Basically the four obstacles to peace represent these barriers, of which judgment is one way of understanding their basic ingredient: the judgment against God, others, and ourselves, seeing all of creation as separate individual beings, encased in bodies whose sole purpose is to attack and be attacked. All these interferences are undone by the gentle process of bringing the obstacles to the love that is underneath them, which then allows love to shine them away. Speaking of the holy instant, in which no body can exist, we choose to let these obstacles go—“the limits you have placed upon love”—and let love answer us:
It [the holy instant] calls to you to be yourself, within its safe embrace. There are the laws of limit lifted for you, to welcome you to openness of mind and freedom. Come to this place of refuge, where you can be yourself in peace. Not through destruction, not through a breaking out, but merely by a quiet melting in. For peace will join you there, simply because you have been willing to let go the limits you have placed upon love, and joined it where it is and where it led you, in answer to its gentle call to be at peace (T-18.VI.14:3-7; italics mine).
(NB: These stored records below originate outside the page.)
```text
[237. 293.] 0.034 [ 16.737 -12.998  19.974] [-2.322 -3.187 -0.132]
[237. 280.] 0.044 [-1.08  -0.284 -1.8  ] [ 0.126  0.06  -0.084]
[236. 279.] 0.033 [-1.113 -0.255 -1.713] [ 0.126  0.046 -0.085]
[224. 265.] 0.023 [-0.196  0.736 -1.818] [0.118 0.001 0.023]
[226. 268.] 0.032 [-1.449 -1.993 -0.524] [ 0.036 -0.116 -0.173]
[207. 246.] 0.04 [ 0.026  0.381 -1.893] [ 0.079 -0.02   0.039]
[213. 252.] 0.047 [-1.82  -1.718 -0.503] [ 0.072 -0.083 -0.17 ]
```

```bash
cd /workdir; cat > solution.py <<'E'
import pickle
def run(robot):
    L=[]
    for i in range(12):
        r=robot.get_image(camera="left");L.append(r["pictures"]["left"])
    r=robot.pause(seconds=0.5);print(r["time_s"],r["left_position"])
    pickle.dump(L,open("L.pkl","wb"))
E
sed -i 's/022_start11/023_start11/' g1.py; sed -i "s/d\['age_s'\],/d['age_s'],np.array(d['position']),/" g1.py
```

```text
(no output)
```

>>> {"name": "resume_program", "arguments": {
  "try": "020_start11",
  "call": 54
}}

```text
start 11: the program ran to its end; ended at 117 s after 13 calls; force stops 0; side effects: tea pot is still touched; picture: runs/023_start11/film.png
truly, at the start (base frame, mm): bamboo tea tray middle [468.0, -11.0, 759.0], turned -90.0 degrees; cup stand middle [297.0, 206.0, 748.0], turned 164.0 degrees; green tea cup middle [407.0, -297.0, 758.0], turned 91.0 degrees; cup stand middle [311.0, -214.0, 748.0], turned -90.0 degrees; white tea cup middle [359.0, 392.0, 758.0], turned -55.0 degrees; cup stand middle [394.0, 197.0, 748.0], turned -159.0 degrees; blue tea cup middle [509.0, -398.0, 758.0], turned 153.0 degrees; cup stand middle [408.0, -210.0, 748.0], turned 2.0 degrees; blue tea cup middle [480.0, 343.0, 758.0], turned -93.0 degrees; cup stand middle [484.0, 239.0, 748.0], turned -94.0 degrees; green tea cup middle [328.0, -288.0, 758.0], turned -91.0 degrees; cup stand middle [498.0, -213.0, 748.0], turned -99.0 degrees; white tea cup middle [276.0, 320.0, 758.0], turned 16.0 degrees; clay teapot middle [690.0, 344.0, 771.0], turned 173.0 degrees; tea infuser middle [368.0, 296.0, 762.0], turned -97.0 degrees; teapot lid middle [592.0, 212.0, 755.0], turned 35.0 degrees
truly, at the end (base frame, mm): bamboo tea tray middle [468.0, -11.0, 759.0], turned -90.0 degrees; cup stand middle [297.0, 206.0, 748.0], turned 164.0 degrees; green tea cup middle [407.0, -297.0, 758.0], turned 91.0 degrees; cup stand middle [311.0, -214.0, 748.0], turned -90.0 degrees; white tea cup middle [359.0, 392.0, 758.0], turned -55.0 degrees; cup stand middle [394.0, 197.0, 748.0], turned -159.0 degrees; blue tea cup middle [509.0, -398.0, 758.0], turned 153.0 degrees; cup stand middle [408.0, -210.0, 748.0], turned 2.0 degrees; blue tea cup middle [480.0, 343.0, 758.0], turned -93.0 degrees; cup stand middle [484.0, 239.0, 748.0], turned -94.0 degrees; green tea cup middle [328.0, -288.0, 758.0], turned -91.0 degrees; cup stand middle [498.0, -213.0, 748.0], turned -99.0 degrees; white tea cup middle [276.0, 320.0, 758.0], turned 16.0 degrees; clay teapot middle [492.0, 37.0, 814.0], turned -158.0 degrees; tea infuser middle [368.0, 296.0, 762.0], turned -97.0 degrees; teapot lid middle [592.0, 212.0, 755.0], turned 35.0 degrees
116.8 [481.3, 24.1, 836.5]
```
And this lovely prayer from Part II of the workbook for students expresses our wish to let all interferences go so that we may “wait in quiet” beyond the ego’s “raucous shrieks” (W-pI.49.4:3)—that we may hear God’s loving answer. We no longer presume in our arrogance that we understand the world, and so can humbly wait to be told by the One Who does:
Father, I come to You today to seek the peace that You alone can give. I come in silence. In the quiet of my heart, the deep recesses of my mind, I wait and listen for Your Voice. My Father, speak to me today. I come to hear Your Voice in silence and in certainty and love, sure You will hear my call and answer me.
Now do we wait in quiet. God is here, because we wait together. I [Jesus] am sure that He will speak to you, and you will hear. Accept my confidence, for it is yours. Our minds are joined. We wait with one intent; to hear our Father’s answer to our call, to let our thoughts be still and find His peace, to hear Him speak to us of what we are, and to reveal Himself unto His Son (W-pII.221.1-2).